Mas, como ele era o único jogador daquela posição, sempre era tolerada essa sua falta e ele era perdoado.

Certa vez, num jogo valendo pelo campeonato amazonense no campo do Luso (possivelmente em 1927 ou 1928), estavam em campo os velhos rivais do bairro dos Tocos, Libertador e Independência.

Como de costume, mais uma vez Eustáquio chegou atrasado, precisamente cinco minutos após o início da partida.

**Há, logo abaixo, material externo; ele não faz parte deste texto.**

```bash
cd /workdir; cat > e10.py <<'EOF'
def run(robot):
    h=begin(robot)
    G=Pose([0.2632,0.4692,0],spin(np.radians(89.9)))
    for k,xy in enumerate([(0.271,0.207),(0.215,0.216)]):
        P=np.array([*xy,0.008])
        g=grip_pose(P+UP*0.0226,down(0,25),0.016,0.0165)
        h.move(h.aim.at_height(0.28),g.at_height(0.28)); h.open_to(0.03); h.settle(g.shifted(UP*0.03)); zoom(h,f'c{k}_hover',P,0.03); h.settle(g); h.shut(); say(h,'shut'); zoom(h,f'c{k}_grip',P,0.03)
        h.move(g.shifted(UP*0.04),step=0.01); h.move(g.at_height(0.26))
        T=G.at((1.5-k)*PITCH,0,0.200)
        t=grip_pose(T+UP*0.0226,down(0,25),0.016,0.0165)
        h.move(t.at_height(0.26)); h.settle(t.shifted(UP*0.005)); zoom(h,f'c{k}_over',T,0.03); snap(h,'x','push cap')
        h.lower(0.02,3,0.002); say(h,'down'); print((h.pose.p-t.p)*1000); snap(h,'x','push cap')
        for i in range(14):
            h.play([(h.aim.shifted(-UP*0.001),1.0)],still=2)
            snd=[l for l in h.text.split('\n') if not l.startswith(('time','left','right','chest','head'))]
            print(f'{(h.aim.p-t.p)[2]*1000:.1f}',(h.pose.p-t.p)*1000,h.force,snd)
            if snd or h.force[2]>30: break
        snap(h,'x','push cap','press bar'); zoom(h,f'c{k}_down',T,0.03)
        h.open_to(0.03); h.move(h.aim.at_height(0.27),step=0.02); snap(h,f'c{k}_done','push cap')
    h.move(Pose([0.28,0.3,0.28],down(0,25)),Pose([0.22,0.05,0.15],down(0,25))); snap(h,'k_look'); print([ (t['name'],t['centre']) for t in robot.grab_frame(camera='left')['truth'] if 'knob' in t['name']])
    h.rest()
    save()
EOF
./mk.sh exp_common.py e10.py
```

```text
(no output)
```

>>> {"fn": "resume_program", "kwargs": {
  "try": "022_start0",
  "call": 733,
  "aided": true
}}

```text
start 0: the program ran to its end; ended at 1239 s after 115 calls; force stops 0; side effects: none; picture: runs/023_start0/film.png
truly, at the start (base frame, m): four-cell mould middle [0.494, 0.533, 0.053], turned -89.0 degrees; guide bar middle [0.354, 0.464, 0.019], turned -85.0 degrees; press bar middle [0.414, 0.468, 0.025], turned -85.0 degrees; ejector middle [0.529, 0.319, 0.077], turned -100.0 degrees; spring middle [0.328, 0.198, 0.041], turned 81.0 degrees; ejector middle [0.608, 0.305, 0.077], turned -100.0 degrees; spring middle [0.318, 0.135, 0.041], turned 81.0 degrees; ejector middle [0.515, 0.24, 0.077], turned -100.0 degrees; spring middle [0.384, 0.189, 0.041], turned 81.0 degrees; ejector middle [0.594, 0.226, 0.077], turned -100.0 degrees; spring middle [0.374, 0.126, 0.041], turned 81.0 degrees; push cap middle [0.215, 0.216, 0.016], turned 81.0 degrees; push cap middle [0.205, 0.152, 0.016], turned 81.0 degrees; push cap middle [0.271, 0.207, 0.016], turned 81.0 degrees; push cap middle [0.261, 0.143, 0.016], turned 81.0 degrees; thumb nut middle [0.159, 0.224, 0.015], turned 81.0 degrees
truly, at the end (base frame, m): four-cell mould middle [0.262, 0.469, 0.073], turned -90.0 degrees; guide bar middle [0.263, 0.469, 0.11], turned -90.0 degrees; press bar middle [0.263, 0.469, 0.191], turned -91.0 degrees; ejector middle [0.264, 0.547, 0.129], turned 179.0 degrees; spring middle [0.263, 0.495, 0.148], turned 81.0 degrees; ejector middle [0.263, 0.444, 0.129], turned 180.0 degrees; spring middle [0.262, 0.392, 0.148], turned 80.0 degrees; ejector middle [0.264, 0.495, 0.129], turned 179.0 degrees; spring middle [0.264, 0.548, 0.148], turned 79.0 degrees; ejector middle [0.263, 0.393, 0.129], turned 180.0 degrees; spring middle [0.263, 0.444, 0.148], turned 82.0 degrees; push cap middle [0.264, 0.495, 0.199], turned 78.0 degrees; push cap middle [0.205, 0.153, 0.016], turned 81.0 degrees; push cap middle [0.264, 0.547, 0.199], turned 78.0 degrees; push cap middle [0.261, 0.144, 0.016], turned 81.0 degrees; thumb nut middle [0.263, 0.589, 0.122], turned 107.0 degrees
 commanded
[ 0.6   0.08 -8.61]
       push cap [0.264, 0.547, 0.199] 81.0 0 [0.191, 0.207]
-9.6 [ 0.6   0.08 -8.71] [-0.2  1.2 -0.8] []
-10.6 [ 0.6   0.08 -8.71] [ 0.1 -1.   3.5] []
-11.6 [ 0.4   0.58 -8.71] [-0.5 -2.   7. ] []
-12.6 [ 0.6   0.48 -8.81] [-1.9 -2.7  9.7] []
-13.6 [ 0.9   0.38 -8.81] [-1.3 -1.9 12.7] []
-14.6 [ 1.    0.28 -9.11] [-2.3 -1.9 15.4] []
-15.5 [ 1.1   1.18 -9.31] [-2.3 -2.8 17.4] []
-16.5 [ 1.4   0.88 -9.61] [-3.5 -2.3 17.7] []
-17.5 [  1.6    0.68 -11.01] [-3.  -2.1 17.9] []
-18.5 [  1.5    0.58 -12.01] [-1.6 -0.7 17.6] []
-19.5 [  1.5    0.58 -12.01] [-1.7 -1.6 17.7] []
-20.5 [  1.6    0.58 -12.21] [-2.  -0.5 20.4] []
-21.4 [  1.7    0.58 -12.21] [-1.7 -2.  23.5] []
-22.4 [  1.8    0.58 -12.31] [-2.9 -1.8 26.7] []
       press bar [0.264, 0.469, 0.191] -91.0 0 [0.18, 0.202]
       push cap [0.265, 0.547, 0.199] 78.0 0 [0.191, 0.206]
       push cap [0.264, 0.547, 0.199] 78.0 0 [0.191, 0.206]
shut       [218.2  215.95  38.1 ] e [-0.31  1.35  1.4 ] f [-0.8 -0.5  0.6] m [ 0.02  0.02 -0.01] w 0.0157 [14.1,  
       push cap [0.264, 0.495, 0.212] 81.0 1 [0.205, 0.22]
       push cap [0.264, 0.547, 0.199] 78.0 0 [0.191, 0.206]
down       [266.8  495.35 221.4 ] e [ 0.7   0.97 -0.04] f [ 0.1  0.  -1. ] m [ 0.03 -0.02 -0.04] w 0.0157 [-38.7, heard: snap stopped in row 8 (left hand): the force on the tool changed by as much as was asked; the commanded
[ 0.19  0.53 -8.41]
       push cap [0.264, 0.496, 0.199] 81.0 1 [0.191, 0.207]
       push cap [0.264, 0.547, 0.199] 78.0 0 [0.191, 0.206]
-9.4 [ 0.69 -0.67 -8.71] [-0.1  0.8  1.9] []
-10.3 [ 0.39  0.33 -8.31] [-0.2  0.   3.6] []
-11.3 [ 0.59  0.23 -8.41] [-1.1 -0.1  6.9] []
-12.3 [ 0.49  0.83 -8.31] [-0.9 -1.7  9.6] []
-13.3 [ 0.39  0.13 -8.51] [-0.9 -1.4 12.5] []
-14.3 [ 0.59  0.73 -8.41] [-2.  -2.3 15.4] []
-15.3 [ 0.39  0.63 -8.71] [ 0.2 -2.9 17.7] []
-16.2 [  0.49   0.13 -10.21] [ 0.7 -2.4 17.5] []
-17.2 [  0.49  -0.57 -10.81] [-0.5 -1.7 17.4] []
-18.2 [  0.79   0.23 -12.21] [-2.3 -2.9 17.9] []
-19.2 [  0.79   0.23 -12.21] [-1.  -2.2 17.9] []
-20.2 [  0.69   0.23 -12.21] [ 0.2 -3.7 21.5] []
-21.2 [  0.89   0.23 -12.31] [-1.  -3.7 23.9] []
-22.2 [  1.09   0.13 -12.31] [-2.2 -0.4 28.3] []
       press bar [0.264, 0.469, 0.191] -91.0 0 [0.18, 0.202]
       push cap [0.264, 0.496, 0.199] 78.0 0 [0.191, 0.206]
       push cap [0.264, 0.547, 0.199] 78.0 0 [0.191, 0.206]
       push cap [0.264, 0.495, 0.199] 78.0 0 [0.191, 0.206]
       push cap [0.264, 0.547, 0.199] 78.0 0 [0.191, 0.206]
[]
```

Samuel Mota, presidente do Independência, já havia conversado com o juiz Oscar Rayol, pedindo permissão para que o habitual faltoso entrasse em campo assim que chegasse. Sendo assim o juiz permitiu sua entrada no jogo, mas antes Eustáquio se justificou para o juiz e para o presidente de seu clube afirmando que, como de costume, a sua demora se deu devido ele estar participando de uma deliciosa tartarugada na casa do prefeito de Manaus.

Seguia então o jogo que tomava proporções violentas e quedas de lado a lado.

Mas Vicente, zagueiro do Libertador, chocou-se violentamente com Eustáquio, jogando-o ao chão, queda essa que provocou um distúrbio digestivo no pobre centro-médio, fazendo-o vomitar em campo.

O massagista do Independência, chamado "Beiçola”, foi socorrer Eustáquio e ao voltar para fora de campo, falou baixinho ao ouvido de Samuel Mota assim: -"Que Deus me perdoe, peguei o caboclo na mentira, ele não comeu tartaruga nenhuma, é mentira, o vômito dele era de pirarucu desfiado".

E assim ficou constatada a mentira do Eustáquio, passando ele, a partir dali, a ser intensamente zoado pelos jogadores e torcedores do Libertador.

CONCLUSÃO

Infelizmente o Libertador se extinguiu para sempre em 1931, deixando seu fiel adversário, o Independência, órfão de seu primeiro rival. Aliás o Independência ainda perdurou por um bom tempo, tendo participado pela última vez do campeonato amazonense em 1960, sendo logo em seguida também extinto. Nessa época o clube já tinha um novo rival que ocupou o lugar deixado pelo Libertador: era o São Raimundo.

E assim se sabe um pouco de uma página da história dos primórdios do futebol no país das Amazonas.


Fontes: Jornal do Commercio, Arquivo do Judiciário do Amazonas.